I have tried to leave a comment on a friend’s blog, but Google (who own Blogger) appears to want none of it, unless I allow them more access to my on-line activity than I wish to (you can have it, guys, but if you value it so much, pay me for it!). On another blog, a friend is finding that the ”improvements” to WordPress (which i am using here) are not so much ”feature-laden” as ”feature-heavy” to the point of toppling over. He was happy with Blogger, until Google started messing around with it, so he moved to WordPress, and now they have given him more complexity which he didn’t want and taken away the simplicity he craved and originally had, all without asking him because, hey, more is more, yes? No, less is more. More is less…

Anyway,I was struck by the simplicity and vital importance of this remark:
“I know you can’t go cheap with turnouts”

So true, also for benchwork. Especially so if in staging under the rest of the layout!

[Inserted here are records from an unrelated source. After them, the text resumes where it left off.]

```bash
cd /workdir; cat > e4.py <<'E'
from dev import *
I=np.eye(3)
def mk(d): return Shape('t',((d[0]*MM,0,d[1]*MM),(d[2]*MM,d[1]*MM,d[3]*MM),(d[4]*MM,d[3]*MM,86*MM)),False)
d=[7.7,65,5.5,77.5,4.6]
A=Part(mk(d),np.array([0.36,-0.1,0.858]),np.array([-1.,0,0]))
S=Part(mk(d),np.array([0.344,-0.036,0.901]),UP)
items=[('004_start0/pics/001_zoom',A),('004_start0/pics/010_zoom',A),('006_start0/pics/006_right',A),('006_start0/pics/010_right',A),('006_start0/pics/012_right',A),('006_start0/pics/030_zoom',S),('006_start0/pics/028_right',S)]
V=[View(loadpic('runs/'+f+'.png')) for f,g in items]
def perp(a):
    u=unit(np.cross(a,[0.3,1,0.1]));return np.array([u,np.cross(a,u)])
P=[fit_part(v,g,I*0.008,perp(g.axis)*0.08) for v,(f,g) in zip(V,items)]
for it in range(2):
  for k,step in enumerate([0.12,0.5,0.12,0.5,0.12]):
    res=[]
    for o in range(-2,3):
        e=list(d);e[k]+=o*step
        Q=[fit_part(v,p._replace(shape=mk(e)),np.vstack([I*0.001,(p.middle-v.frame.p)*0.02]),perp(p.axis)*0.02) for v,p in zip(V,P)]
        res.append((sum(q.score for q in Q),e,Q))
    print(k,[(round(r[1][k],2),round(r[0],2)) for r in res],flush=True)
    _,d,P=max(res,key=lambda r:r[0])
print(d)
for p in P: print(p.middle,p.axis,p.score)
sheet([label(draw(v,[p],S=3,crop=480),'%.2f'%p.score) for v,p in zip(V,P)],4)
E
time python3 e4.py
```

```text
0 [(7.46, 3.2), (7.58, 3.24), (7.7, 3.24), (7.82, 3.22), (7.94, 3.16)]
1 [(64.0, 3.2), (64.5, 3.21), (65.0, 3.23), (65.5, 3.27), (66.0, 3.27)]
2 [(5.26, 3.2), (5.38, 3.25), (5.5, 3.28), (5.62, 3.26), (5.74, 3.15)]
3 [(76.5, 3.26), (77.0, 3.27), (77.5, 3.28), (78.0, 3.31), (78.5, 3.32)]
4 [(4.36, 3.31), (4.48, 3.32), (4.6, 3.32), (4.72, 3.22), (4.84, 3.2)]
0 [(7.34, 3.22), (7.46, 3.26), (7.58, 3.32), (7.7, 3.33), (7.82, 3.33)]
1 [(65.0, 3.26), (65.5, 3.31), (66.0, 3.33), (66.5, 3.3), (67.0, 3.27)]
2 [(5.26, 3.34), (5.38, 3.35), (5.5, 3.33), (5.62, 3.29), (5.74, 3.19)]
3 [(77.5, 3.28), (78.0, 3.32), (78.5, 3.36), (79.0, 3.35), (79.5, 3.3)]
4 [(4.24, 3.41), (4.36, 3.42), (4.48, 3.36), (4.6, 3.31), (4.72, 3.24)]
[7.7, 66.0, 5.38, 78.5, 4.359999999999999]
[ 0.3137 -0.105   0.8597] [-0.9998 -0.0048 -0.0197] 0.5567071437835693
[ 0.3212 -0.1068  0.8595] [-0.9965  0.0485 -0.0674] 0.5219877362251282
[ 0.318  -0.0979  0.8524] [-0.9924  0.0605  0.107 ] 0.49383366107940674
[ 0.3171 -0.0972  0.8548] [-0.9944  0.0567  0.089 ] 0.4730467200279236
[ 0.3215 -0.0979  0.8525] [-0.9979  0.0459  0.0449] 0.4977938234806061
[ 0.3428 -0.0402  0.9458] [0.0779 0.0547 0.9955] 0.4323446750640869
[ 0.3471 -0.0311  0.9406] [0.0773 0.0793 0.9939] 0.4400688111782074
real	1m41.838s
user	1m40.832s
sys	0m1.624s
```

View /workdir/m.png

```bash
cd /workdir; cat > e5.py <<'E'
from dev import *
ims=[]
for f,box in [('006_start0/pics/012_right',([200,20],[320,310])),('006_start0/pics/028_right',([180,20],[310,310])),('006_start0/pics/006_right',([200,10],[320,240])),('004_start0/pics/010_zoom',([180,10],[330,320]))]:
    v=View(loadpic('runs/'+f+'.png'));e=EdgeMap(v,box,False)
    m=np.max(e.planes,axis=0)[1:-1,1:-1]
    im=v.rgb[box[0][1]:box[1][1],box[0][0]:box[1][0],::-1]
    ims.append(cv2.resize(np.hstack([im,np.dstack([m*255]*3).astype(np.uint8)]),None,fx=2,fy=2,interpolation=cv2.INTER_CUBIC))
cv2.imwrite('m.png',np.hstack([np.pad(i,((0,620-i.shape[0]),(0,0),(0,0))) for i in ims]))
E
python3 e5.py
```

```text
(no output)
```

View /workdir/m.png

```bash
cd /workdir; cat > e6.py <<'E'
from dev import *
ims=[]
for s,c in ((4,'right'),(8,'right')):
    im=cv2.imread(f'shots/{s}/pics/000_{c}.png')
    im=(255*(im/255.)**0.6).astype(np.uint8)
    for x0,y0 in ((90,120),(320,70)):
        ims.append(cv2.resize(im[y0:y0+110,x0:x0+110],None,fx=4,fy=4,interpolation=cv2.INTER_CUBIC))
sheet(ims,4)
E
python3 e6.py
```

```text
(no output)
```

Virtually everything else on a layout can be upgrade over time as money (if that is what is needed) is an issue, but poor benchwork from lack of investment in a few simple tools and by buying poor materials, and poor track work, from poor quality workmanship or buying poor quality ready made components (bearing in mind the improvements over time in such things as wheel manufacturing) will only result in regret. Anything else can be replaced: equipment, scenics, structures, control systems, even wiring.

Money invested wisely now is sound investment in the future happiness of the hobby!

(Actually, I generally think that other than as temporary stand-ins for basic scenics and placeholders for structures, where hardshell+zip and cardboard boxes will suffice, respectively, buying anything that is sub-standard is a complete waste of money: fewer models of high quality is a better place to start!)